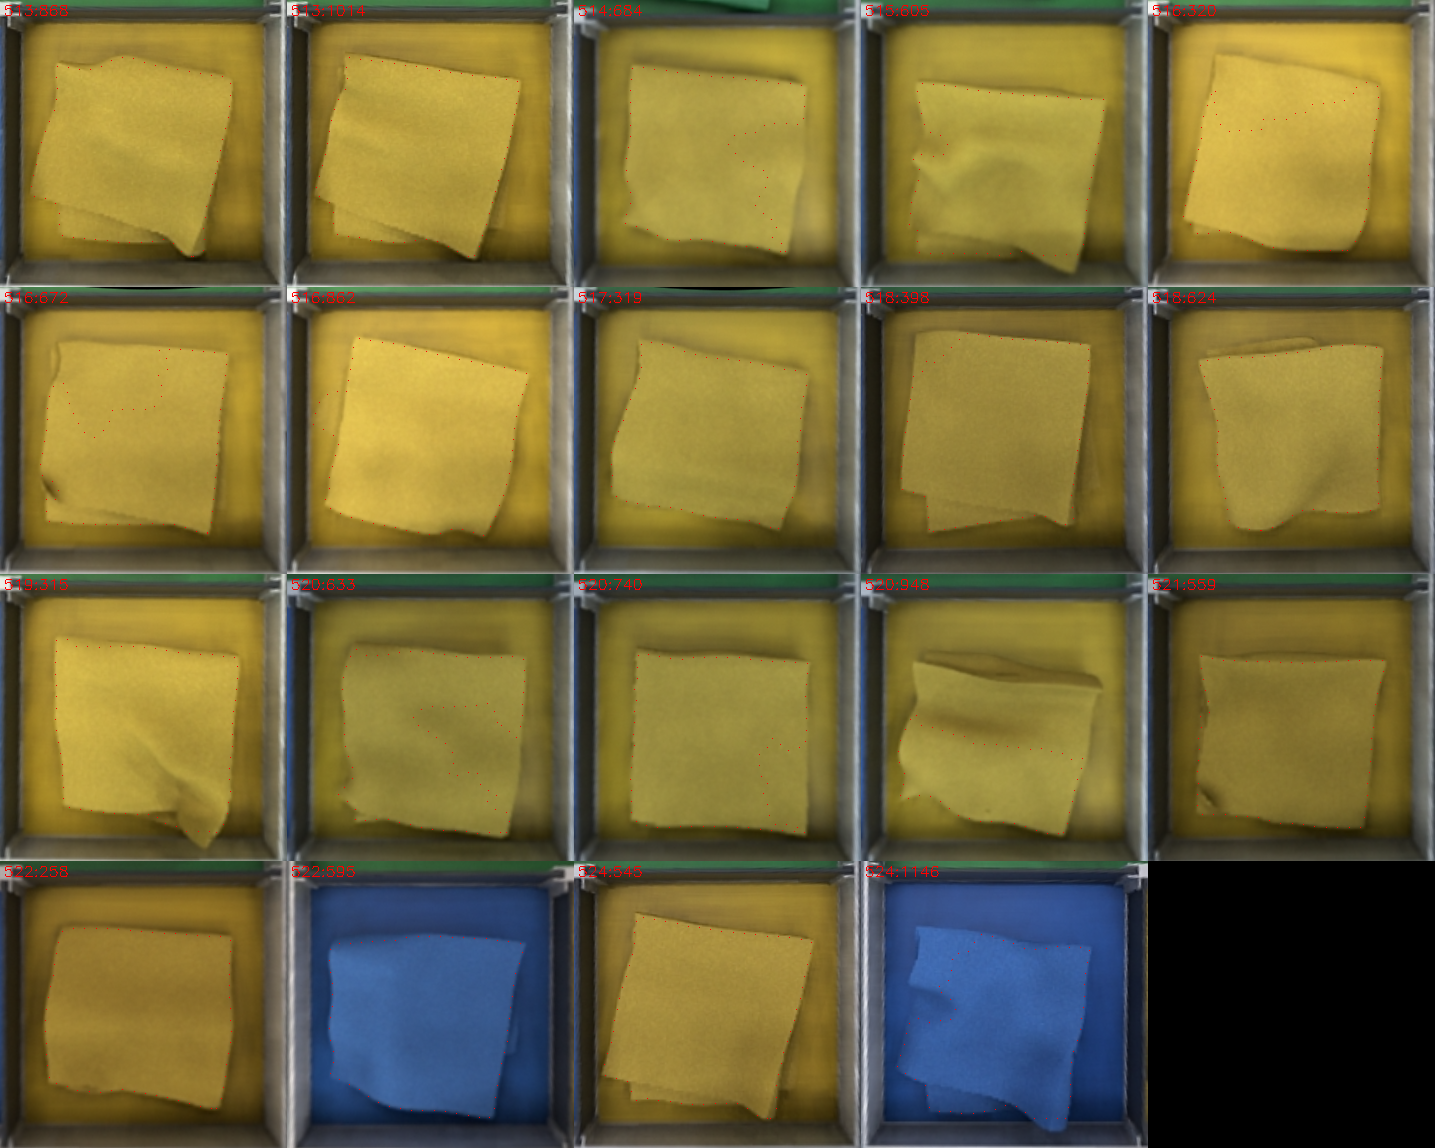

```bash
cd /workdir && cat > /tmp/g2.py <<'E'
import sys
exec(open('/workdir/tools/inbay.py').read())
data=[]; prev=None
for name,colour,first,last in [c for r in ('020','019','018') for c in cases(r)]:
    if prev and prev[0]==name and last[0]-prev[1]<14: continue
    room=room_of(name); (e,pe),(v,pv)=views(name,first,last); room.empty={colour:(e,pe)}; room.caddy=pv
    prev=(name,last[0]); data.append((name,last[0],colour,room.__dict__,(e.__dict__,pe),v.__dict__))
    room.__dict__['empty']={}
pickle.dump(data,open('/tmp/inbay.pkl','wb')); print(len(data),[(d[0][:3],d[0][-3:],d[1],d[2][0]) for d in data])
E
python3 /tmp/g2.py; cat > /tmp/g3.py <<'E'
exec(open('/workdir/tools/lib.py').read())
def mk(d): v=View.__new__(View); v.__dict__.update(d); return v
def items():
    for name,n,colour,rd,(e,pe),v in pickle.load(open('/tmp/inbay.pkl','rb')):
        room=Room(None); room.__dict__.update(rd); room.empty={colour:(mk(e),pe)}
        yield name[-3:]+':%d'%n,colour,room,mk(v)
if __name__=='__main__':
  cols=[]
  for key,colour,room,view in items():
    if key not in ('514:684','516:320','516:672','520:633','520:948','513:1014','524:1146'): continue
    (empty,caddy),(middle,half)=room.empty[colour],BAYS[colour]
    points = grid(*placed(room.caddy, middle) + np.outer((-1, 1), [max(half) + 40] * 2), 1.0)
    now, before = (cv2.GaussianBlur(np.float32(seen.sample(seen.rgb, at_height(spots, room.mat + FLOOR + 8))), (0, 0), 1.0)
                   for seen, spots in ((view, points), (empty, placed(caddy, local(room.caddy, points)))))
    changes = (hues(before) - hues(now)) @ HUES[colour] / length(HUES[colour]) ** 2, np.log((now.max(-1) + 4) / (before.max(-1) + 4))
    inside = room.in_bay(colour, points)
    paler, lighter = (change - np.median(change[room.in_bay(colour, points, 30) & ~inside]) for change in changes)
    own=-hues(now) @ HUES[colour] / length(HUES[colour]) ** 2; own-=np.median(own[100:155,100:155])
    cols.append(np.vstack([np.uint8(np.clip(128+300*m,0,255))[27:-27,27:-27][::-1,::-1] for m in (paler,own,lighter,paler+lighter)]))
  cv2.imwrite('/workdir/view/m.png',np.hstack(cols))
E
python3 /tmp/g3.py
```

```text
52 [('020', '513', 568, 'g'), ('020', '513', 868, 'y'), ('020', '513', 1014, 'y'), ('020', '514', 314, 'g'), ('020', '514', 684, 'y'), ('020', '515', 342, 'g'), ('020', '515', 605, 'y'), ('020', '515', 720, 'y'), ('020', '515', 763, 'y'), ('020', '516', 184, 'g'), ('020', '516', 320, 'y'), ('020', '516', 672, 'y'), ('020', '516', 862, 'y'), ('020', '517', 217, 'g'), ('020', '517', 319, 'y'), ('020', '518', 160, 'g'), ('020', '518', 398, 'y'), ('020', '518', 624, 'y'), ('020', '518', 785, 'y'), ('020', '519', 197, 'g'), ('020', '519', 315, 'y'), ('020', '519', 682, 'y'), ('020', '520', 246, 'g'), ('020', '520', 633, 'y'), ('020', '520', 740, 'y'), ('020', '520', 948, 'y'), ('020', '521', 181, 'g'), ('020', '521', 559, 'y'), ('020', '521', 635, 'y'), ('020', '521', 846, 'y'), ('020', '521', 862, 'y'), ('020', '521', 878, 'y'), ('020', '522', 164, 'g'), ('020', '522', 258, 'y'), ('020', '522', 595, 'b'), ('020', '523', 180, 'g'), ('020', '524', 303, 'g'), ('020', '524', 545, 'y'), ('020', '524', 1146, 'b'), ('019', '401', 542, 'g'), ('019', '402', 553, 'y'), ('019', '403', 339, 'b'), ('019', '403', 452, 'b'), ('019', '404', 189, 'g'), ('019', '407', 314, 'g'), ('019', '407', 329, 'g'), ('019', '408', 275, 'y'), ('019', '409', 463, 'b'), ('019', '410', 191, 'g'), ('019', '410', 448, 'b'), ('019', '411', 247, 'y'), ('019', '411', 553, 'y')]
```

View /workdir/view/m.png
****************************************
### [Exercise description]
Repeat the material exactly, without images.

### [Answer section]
```bash
cd /workdir && cat > /tmp/g2.py <<'E'
import sys
exec(open('/workdir/tools/inbay.py').read())
data=[]; prev=None
for name,colour,first,last in [c for r in ('020','019','018') for c in cases(r)]:
    if prev and prev[0]==name and last[0]-prev[1]<14: continue
    room=room_of(name); (e,pe),(v,pv)=views(name,first,last); room.empty={colour:(e,pe)}; room.caddy=pv
    prev=(name,last[0]); data.append((name,last[0],colour,room.__dict__,(e.__dict__,pe),v.__dict__))
    room.__dict__['empty']={}
pickle.dump(data,open('/tmp/inbay.pkl','wb')); print(len(data),[(d[0][:3],d[0][-3:],d[1],d[2][0]) for d in data])
E
python3 /tmp/g2.py; cat > /tmp/g3.py <<'E'
exec(open('/workdir/tools/lib.py').read())
def mk(d): v=View.__new__(View); v.__dict__.update(d); return v
def items():
    for name,n,colour,rd,(e,pe),v in pickle.load(open('/tmp/inbay.pkl','rb')):
        room=Room(None); room.__dict__.update(rd); room.empty={colour:(mk(e),pe)}
        yield name[-3:]+':%d'%n,colour,room,mk(v)
if __name__=='__main__':
  cols=[]
  for key,colour,room,view in items():
    if key not in ('514:684','516:320','516:672','520:633','520:948','513:1014','524:1146'): continue
    (empty,caddy),(middle,half)=room.empty[colour],BAYS[colour]
    points = grid(*placed(room.caddy, middle) + np.outer((-1, 1), [max(half) + 40] * 2), 1.0)
    now, before = (cv2.GaussianBlur(np.float32(seen.sample(seen.rgb, at_height(spots, room.mat + FLOOR + 8))), (0, 0), 1.0)
                   for seen, spots in ((view, points), (empty, placed(caddy, local(room.caddy, points)))))
    changes = (hues(before) - hues(now)) @ HUES[colour] / length(HUES[colour]) ** 2, np.log((now.max(-1) + 4) / (before.max(-1) + 4))
    inside = room.in_bay(colour, points)
    paler, lighter = (change - np.median(change[room.in_bay(colour, points, 30) & ~inside]) for change in changes)
    own=-hues(now) @ HUES[colour] / length(HUES[colour]) ** 2; own-=np.median(own[100:155,100:155])
    cols.append(np.vstack([np.uint8(np.clip(128+300*m,0,255))[27:-27,27:-27][::-1,::-1] for m in (paler,own,lighter,paler+lighter)]))
  cv2.imwrite('/workdir/view/m.png',np.hstack(cols))
E
python3 /tmp/g3.py
```

```text
52 [('020', '513', 568, 'g'), ('020', '513', 868, 'y'), ('020', '513', 1014, 'y'), ('020', '514', 314, 'g'), ('020', '514', 684, 'y'), ('020', '515', 342, 'g'), ('020', '515', 605, 'y'), ('020', '515', 720, 'y'), ('020', '515', 763, 'y'), ('020', '516', 184, 'g'), ('020', '516', 320, 'y'), ('020', '516', 672, 'y'), ('020', '516', 862, 'y'), ('020', '517', 217, 'g'), ('020', '517', 319, 'y'), ('020', '518', 160, 'g'), ('020', '518', 398, 'y'), ('020', '518', 624, 'y'), ('020', '518', 785, 'y'), ('020', '519', 197, 'g'), ('020', '519', 315, 'y'), ('020', '519', 682, 'y'), ('020', '520', 246, 'g'), ('020', '520', 633, 'y'), ('020', '520', 740, 'y'), ('020', '520', 948, 'y'), ('020', '521', 181, 'g'), ('020', '521', 559, 'y'), ('020', '521', 635, 'y'), ('020', '521', 846, 'y'), ('020', '521', 862, 'y'), ('020', '521', 878, 'y'), ('020', '522', 164, 'g'), ('020', '522', 258, 'y'), ('020', '522', 595, 'b'), ('020', '523', 180, 'g'), ('020', '524', 303, 'g'), ('020', '524', 545, 'y'), ('020', '524', 1146, 'b'), ('019', '401', 542, 'g'), ('019', '402', 553, 'y'), ('019', '403', 339, 'b'), ('019', '403', 452, 'b'), ('019', '404', 189, 'g'), ('019', '407', 314, 'g'), ('019', '407', 329, 'g'), ('019', '408', 275, 'y'), ('019', '409', 463, 'b'), ('019', '410', 191, 'g'), ('019', '410', 448, 'b'), ('019', '411', 247, 'y'), ('019', '411', 553, 'y')]
```

View /workdir/view/m.png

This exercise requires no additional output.